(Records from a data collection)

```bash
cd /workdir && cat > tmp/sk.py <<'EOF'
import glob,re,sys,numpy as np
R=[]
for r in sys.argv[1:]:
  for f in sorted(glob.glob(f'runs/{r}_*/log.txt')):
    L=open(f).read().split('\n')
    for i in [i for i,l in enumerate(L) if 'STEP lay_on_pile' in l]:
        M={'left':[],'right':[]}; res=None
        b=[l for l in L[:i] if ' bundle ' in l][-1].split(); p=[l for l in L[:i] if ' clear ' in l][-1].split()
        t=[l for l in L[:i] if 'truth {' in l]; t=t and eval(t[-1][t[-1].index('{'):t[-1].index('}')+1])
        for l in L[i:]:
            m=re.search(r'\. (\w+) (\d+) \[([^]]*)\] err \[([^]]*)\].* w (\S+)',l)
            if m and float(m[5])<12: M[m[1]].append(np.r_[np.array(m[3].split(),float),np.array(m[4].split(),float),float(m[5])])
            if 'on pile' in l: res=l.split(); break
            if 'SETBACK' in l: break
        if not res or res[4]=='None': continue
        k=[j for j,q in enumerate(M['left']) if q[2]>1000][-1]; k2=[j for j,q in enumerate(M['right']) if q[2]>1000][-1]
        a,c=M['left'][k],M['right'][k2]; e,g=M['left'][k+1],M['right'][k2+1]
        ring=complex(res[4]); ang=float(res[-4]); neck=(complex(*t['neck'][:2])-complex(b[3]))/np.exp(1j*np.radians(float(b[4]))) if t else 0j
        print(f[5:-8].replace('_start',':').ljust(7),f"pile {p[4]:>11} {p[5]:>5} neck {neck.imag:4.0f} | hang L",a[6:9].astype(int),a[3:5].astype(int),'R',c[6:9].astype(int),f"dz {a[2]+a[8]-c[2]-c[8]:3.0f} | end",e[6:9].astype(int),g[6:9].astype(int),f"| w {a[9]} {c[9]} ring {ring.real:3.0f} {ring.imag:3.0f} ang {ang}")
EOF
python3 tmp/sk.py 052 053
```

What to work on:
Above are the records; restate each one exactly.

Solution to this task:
```bash
cd /workdir && cat > tmp/sk.py <<'EOF'
import glob,re,sys,numpy as np
R=[]
for r in sys.argv[1:]:
  for f in sorted(glob.glob(f'runs/{r}_*/log.txt')):
    L=open(f).read().split('\n')
    for i in [i for i,l in enumerate(L) if 'STEP lay_on_pile' in l]:
        M={'left':[],'right':[]}; res=None
        b=[l for l in L[:i] if ' bundle ' in l][-1].split(); p=[l for l in L[:i] if ' clear ' in l][-1].split()
        t=[l for l in L[:i] if 'truth {' in l]; t=t and eval(t[-1][t[-1].index('{'):t[-1].index('}')+1])
        for l in L[i:]:
            m=re.search(r'\. (\w+) (\d+) \[([^]]*)\] err \[([^]]*)\].* w (\S+)',l)
            if m and float(m[5])<12: M[m[1]].append(np.r_[np.array(m[3].split(),float),np.array(m[4].split(),float),float(m[5])])
            if 'on pile' in l: res=l.split(); break
            if 'SETBACK' in l: break
        if not res or res[4]=='None': continue
        k=[j for j,q in enumerate(M['left']) if q[2]>1000][-1]; k2=[j for j,q in enumerate(M['right']) if q[2]>1000][-1]
        a,c=M['left'][k],M['right'][k2]; e,g=M['left'][k+1],M['right'][k2+1]
        ring=complex(res[4]); ang=float(res[-4]); neck=(complex(*t['neck'][:2])-complex(b[3]))/np.exp(1j*np.radians(float(b[4]))) if t else 0j
        print(f[5:-8].replace('_start',':').ljust(7),f"pile {p[4]:>11} {p[5]:>5} neck {neck.imag:4.0f} | hang L",a[6:9].astype(int),a[3:5].astype(int),'R',c[6:9].astype(int),f"dz {a[2]+a[8]-c[2]-c[8]:3.0f} | end",e[6:9].astype(int),g[6:9].astype(int),f"| w {a[9]} {c[9]} ring {ring.real:3.0f} {ring.imag:3.0f} ang {ang}")
EOF
python3 tmp/sk.py 052 053
```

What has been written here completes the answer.